Впервые в жизни я ощутил радость отцовства, и от моего подавленного настроения не осталось и следа. Я тут же щедро наградил придворного врачевателя, спросив, когда должен появиться на свет маленький принц. Тот посчитал на пальцах. «Вероятно, к концу осени». — «А можно ли заранее узнать, мальчик или девочка?» — не унимался я. Седеющий пожилой врачеватель поразмыслил, теребя бороду, а потом заявил: «У первой наложницы, по всей вероятности, будет маленький Сын Неба.
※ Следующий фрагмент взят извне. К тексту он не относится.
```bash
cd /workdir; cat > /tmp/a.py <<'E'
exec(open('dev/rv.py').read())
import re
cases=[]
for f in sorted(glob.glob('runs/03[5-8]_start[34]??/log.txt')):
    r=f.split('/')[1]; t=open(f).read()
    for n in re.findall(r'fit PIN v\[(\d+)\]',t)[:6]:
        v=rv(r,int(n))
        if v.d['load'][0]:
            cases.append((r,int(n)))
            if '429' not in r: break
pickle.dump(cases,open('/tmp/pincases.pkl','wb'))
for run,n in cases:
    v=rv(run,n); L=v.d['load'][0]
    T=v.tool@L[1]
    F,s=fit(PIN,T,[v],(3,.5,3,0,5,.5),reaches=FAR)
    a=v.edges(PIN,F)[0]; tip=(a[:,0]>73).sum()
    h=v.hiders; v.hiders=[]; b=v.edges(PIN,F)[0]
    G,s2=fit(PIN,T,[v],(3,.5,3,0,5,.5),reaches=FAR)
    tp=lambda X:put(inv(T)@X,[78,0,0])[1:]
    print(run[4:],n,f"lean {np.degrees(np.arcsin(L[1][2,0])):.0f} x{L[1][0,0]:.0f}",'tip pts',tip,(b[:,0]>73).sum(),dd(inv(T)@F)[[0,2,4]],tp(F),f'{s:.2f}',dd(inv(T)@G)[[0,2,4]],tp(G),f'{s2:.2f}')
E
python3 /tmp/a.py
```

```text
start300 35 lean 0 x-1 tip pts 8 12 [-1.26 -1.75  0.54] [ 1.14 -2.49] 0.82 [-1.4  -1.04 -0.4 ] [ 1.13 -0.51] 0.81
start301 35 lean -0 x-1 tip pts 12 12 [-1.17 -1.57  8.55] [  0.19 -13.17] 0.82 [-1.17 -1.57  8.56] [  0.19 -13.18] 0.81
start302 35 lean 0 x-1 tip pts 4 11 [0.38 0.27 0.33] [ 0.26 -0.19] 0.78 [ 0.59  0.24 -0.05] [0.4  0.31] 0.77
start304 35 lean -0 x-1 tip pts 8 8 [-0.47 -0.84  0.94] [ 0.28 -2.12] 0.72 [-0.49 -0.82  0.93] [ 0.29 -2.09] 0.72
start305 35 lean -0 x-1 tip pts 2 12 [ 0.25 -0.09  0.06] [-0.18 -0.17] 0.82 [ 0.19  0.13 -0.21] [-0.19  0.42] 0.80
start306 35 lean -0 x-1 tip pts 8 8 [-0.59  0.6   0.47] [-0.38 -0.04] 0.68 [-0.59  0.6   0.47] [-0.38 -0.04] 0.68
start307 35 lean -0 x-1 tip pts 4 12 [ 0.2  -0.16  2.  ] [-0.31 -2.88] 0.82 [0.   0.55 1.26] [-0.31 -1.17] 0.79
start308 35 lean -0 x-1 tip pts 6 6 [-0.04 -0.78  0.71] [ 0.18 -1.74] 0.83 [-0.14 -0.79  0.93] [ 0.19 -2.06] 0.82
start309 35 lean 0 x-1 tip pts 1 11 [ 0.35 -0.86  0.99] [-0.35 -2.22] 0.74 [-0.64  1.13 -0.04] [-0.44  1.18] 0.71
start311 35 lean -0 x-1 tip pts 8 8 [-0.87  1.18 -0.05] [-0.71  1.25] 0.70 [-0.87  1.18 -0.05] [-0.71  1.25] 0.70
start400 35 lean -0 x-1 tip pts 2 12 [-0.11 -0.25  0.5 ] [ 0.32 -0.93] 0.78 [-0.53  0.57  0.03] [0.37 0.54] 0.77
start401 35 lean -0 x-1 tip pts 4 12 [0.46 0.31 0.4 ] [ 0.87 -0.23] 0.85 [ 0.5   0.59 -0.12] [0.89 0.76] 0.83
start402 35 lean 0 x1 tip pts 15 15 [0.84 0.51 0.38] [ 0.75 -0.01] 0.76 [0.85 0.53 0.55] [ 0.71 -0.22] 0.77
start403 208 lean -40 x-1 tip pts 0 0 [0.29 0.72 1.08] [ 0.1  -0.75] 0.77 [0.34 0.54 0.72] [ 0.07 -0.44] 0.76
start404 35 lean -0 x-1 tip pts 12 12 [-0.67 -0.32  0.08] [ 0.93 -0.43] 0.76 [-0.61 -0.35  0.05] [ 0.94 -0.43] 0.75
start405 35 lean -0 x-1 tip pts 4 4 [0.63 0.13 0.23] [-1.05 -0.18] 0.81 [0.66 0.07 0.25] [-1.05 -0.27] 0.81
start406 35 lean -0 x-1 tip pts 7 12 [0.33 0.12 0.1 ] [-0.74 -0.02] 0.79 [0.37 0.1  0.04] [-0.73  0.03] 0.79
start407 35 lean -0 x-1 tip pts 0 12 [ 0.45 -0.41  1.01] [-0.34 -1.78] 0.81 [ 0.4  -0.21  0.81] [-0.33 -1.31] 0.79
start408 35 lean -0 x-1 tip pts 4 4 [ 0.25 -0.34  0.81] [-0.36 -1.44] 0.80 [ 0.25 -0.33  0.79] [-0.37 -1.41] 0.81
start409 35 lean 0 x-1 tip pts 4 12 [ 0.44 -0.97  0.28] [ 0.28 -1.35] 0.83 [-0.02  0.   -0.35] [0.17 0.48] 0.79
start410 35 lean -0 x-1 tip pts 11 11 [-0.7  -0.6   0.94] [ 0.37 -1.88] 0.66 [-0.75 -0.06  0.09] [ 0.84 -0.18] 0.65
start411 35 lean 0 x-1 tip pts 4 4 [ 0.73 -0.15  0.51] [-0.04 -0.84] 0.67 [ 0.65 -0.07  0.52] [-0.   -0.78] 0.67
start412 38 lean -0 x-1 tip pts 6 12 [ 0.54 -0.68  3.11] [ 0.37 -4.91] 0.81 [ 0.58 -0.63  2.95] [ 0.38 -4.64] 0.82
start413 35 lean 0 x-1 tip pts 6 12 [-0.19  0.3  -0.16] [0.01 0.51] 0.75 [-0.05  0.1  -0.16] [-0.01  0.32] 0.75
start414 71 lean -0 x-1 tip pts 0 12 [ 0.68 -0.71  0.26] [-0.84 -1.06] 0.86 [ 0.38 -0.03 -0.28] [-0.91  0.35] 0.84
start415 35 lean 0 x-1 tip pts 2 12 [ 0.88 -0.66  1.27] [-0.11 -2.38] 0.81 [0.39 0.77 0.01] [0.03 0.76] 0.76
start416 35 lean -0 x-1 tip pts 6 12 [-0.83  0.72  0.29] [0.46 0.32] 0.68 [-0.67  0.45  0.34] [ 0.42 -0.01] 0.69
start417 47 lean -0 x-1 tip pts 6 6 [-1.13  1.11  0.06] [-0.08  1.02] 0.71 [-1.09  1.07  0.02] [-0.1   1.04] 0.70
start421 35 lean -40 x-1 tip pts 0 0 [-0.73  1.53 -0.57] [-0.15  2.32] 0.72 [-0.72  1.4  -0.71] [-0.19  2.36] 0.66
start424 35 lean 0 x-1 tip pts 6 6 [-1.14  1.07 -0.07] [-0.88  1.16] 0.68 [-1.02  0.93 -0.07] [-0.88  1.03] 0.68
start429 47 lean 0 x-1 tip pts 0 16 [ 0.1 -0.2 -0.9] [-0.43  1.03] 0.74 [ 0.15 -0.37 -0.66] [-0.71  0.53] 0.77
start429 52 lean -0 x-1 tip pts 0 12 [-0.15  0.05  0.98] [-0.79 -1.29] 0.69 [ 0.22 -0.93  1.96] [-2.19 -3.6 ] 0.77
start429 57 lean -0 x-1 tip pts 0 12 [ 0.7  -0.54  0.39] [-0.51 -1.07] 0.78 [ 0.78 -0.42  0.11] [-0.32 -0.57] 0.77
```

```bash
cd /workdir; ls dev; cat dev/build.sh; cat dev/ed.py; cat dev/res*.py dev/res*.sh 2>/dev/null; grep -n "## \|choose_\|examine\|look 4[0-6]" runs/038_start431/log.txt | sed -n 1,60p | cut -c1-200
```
Но она женщина слабая и хрупкая, и без надлежащего ухода всегда существует угроза потерять царский плод».
Подойдя к вышитому пологу кровати Хуэйфэй, я взял ее слабые руки в свои и прижал к груди: я всегда так делаю, выражая свои чувства к женщине. Хуэйфэй хоть и нездоровилось, но волосы у нее на виске украшал алый цветок, а болезненную бледность щек она скрыла под толстым слоем пудры и румян. Но от моих глаз не ускользнула скрытая за улыбкой грусть. В голове промелькнула мысль, что лежащая передо мной Хуэйфэй очень напоминает прелестного бумажного человечка, который наполовину у меня в душе, а наполовину — в пространстве.
— Ты уже три месяца носишь ребенка. Почему ты мне не сказала?
— Ваша рабыня боялась.
— Чего ты боялась? Неужели ты не понимаешь, что это самая замечательная новость для двора Се?
— Ваша недостойная слуга боялась, что случится беда, если об этом узнают раньше времени.
— Ты боишься, что императрица и наложницы будут ревновать? Боишься, что они могут еще навредить тебе?
— Да. Ваша рабыня ужасно боится. Они и без того меня терпеть не могут, так разве они позволят мне спокойно первой родить ребенка от государя и лишить их таких необходимых для репутации наложницы почестей. Я уверена, они пойдут на все.